My personal take – irrespective of what anyone says – is to watch from the sidelines. For the time being. To try and get a handle on this grand experiment in molecular mimicry. Yeah, I know, there could be some hefty consequences, including no ‘vaccine passport’, no access to pub or cinema. Oh well.

At least I don’t live in Israel, where the refusal to vaccinate is already leading to the termination of employment contracts, and effectively becoming a second-class citizen. Creating a world where being able to produce the right notification, or piece of paper, is necessary. The historical irony is almost too much to bear.

How did it get this way? A partial explanation is that journalists stopped throwing out tough questions. Such a query might ask how the unvaccinated can be a threat to people other than themselves. “How does that work Minister, once the vulnerable have the jab?”

Another might ask Mr Hancock about the peer-reviewed study in Wuhan that found a 0% asymptomatic virus transmission rate in a survey of 10 million people. In short, that healthy people were not transmitting the virus. “Minister, do we need to tweak our view of lockdowns and masks?” (I might have to reconsider that Rory brought the virus home from Cheltenham.)

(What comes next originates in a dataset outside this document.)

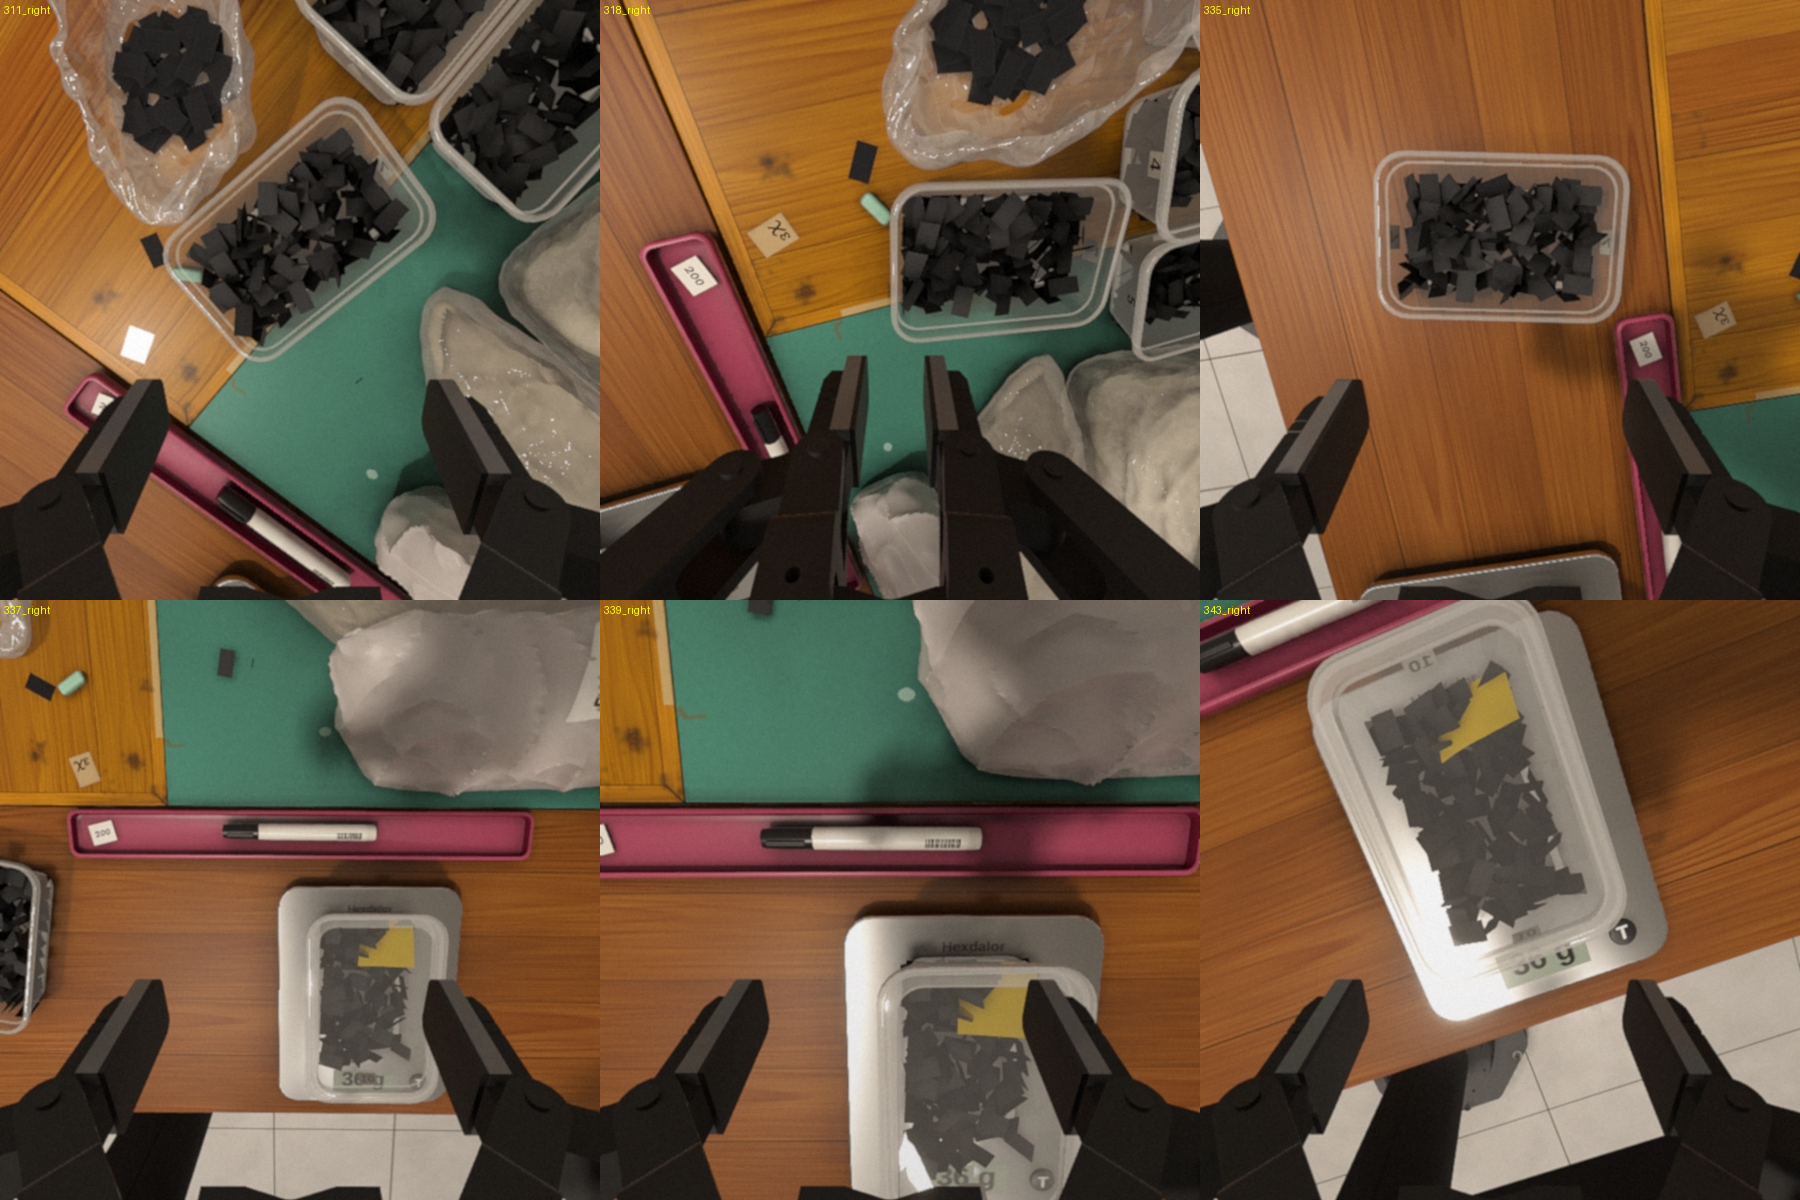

At the end of this long and tortuous road sits one obvious question. One that everyone with any spirit of enquiry in their DNA should be asking of ‘authorities’ that have shot down our freedoms, irrevocably screwed up the education system, murdered thousands of recovering elderly in care homes, shut down our entertainments and pleasures and lifted mental health and domestic violence to new heights.

Here’s the question. What absolute certainties will the Covid-19 vaccine bring, what new benefits that we can rely on to compensate for the Himalayan range of time, money, energy and life shoved down the tubes over the past 12 months?

All I can honestly see, for sure, with 100% certainty, from the manufacturers and governments, beyond all the constantly-changing percentages of death and hospitalisation risk, is that it will ………help ease the symptoms of the virus if you ever happen to get it.

What? Is that the promised land, the ticket to freedom awaited by so many since floppy Boris declared the need to ‘flatten the curve’ for a few weeks? Our symptoms most definitely will not feel so bad. Chapeau! Let’s break out the champagne.

What has been made abundantly clear is that after receiving the ‘shots’ you will still have to social distance, wear a mask in shops, stay away from strangers and sanitise. Same old new normal. On with the zombie show, in the open-air prison. Maybe you think it’s OK to be misled non-stop?

And what about saving lives? That jury is out, standing by a closed pub, still watching the death figures. A ‘Third Wave’ of virus is being talked up by government advisers and media like a movie booked for the autumn. Beware the ‘variants’, say the experts. ‘Vaccine refuseniks’ are already being blamed in some quarters.

**

I find myself out of step with most people. At the most basic level, the word ‘pandemic’ continues to be bandied about, yet hardly a single acquaintance knows anybody who has died. It is difficult to be optimistic when intelligent friends say that they lack ‘permission’ to travel more than 5 miles for a walk, or that the most destructive British public policies of the past century that also trample on inalienable human rights are somehow worth getting behind. And when the Labour Party that I once voted for bends over and gives the Tories a free pass.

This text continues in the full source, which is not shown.